Ini 3 Negara Berkembang 'Paling Ngutang' di Dunia, Ada RI?

Jakarta, CNBC Indonesia - Perserikatan Bangsa-Bangsa (PBB) atau United Nations menyoroti tingkat bunga utang publik negara-negara berkembang yang lebih tinggi dibanding negara maju. Meskipun, dari sisi nilai masih jauh lebih rendah.
Dalam Laporan bertajuk "A World of Debt" edisi Juli 2023 yang disusun UN Global Crisis Response Group, nilai utang publik secara global pada 2022 mencapai US$ 92 triliun, naik dari kondisi 2002 sebesar US$ 17 triliun. 30% nya berasal dari negara berkembang.
Dari total utang ini, untuk golongan negara berkembang, China merupakan negara yang memiliki nilai utang terbesar mencapai US$ 13,95 triliun. Diikuti India US$ 2,81 triliun, Brazil US$ 1,65 triliun, dan Meksiko US$ 792 miliar.
Sementara itu, untuk golongan negara maju terbesar dimiliki Amerika Serikat US$ 30,98 triliun, Jepang US$ 11,06 triliun, Inggris US$ 3,15 triliun, Prancis US$ 3,09 triliun, Italy US$ 2,91 triliun, Jerman US$ 2,71 triliun, Spanyol US$ 1,56 triliun, dan Australia US$ 947 miliar.
Deretan nilai utang publik ini berkebalikan dengan tingkat bunga utangnya. Negara berkembang menanggung beban bunga utang yang lebih tinggi, tergambar dari imbal hasil obligasi kawasan Asia dan Oceania sebesar 6,5%, Amerika Latin dan Karibia 7,7%, dan Afrika 11,6%. Sedangkan Amerika Serikat hanya 3,1% dan Jerman hanya 1,5%.
"Rata-rata, negara-negara Afrika membayar pinjaman empat kali lebih banyak daripada Amerika Serikat dan delapan kali lebih banyak daripada negara-negara Eropa terkaya," kata Sekretaris Jenderal PBB António Guterres konferensi pers peluncuran laporan dikutip Jumat (21/7/2023).
Guterres menjelaskan, mahalnya biaya utang publik negara-negara berkembang dipicu komposisi krediturnya yang didominasi pihak swasta, mencapai 62% dari total utang luar negerinya atau naik dari catatan pada 2010 sebesar 47%.
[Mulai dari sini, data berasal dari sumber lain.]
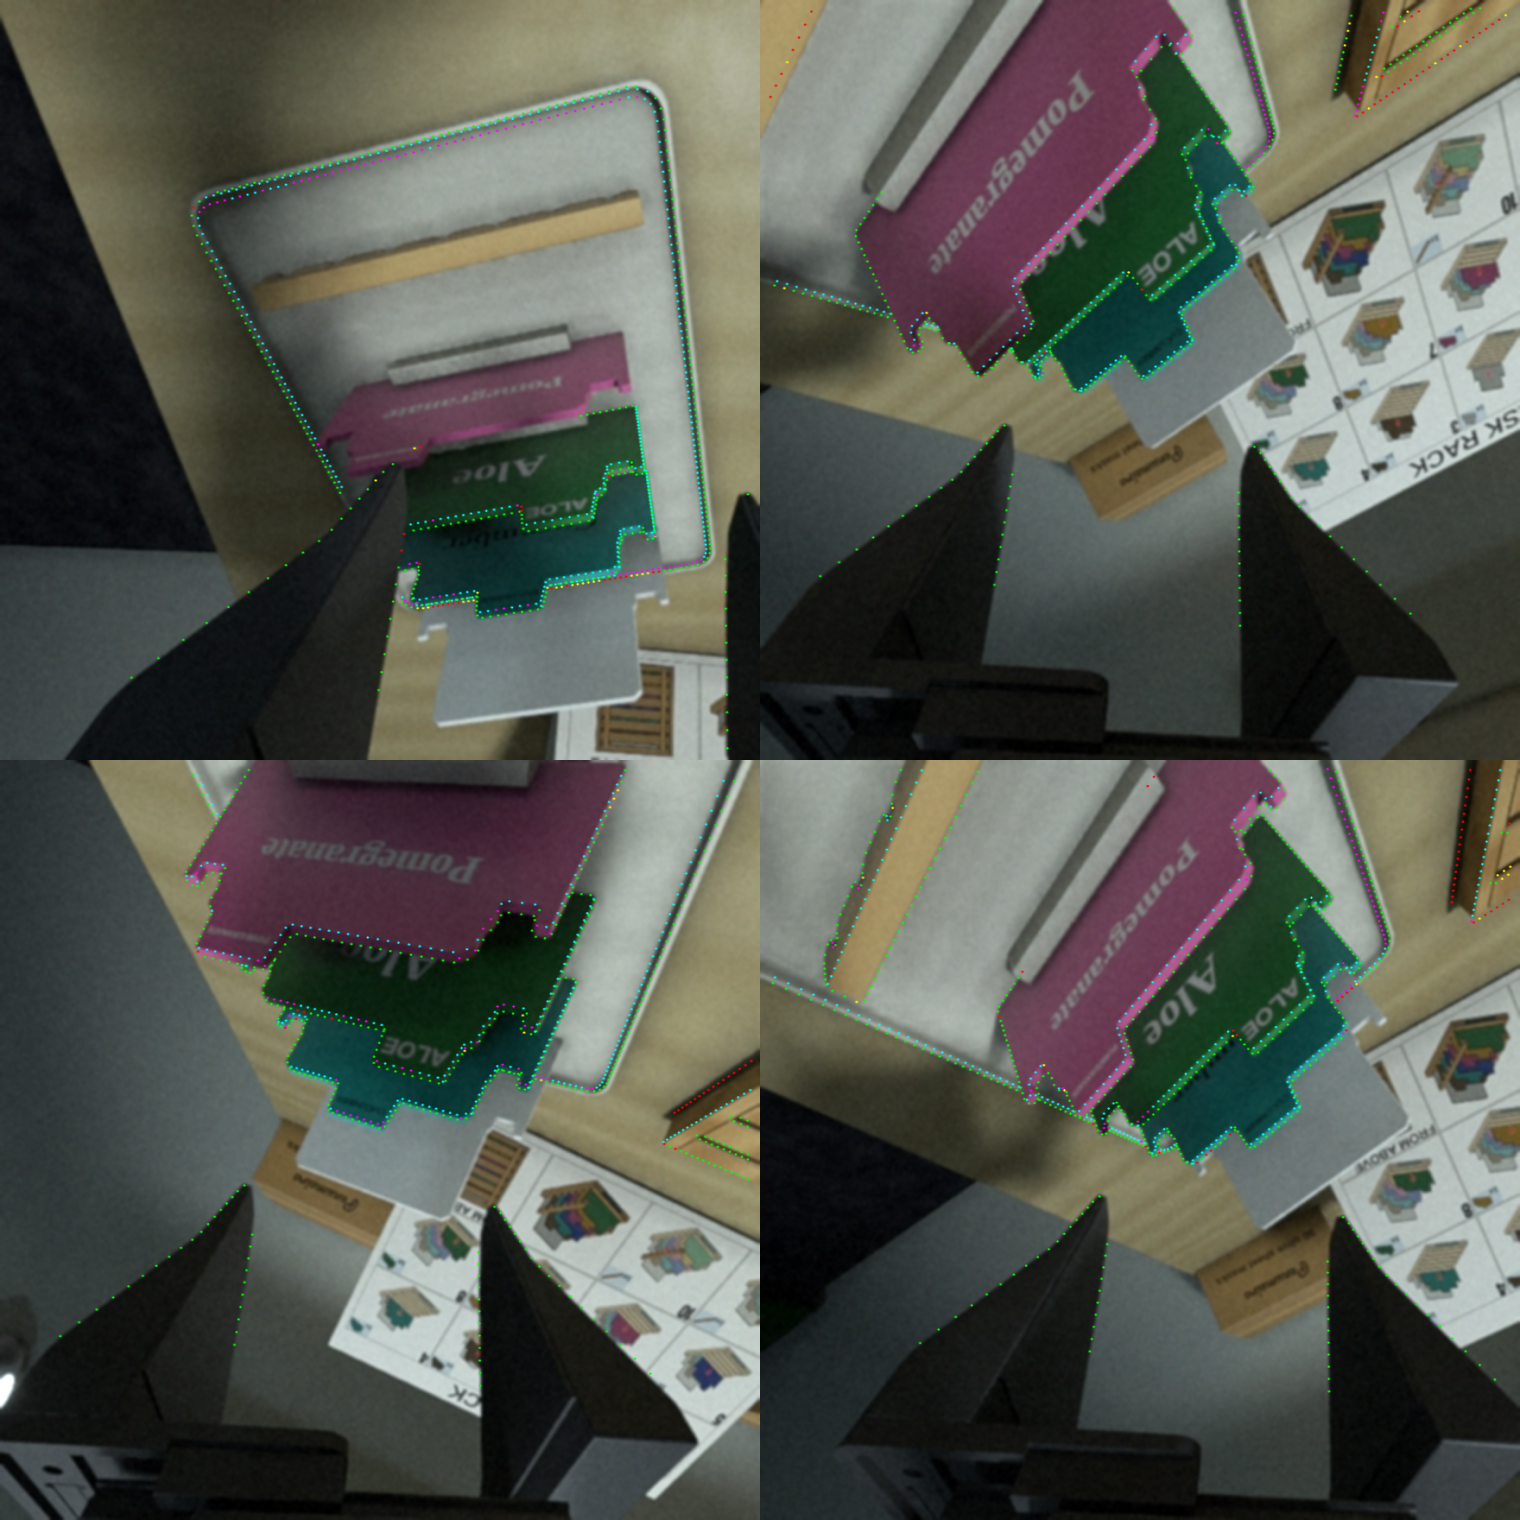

![]() Laporan PBB tentang utang publik dunia pada 2022 (Dok: United Nations) |
Sisanya, berasal dari kesepakatan bilateral dengan porsi 14% atau menyusut dari catatan pada 2010 sebesar 22%, demikian juga yang berasal dari lembaga multilateral sebesar 24% atau turun dari 10 tahun sebelumnya sebesar 30%.
Meningkatnya porsi utang publik kepada kreditur swasta berdasarkan laporan PBB itu memunculkan dua permasalahan. Pertama, meminjam dari sumber swasta lebih mahal daripada pembiayaan lunak sumber multilateral dan bilateral.
Kedua, semakin kompleksnya basis kreditur membuat semakin sulit untuk berhasil menyelesaikan restrukturisasi utang bila diperlukan. Penundaan dan ketidakpastian pada akhirnya meningkatkan biaya penyelesaian krisis utang.
"Sebagian porsi utang dipegang oleh kreditur swasta yang membebankan suku bunga setinggi langit ke banyak negara berkembang," ucap Guterres.
Kondisi ini memicu negara-negara berkembang lebih banyak membelanjakan anggarannya untuk pembayaran bunga utang daripada untuk pendidikan atau kesehatan. Akhirnya berdampak pada 3,3 miliar orang yang bermukim di negara-negara itu.
"Ini adalah kegagalan sistemik. Pasar mungkin tampak belum menderita, tapi orang-orang (sudah). Beberapa negara termiskin di dunia dipaksa untuk memilih antara membayar utang mereka, atau melayani rakyat mereka," ujar Guterres.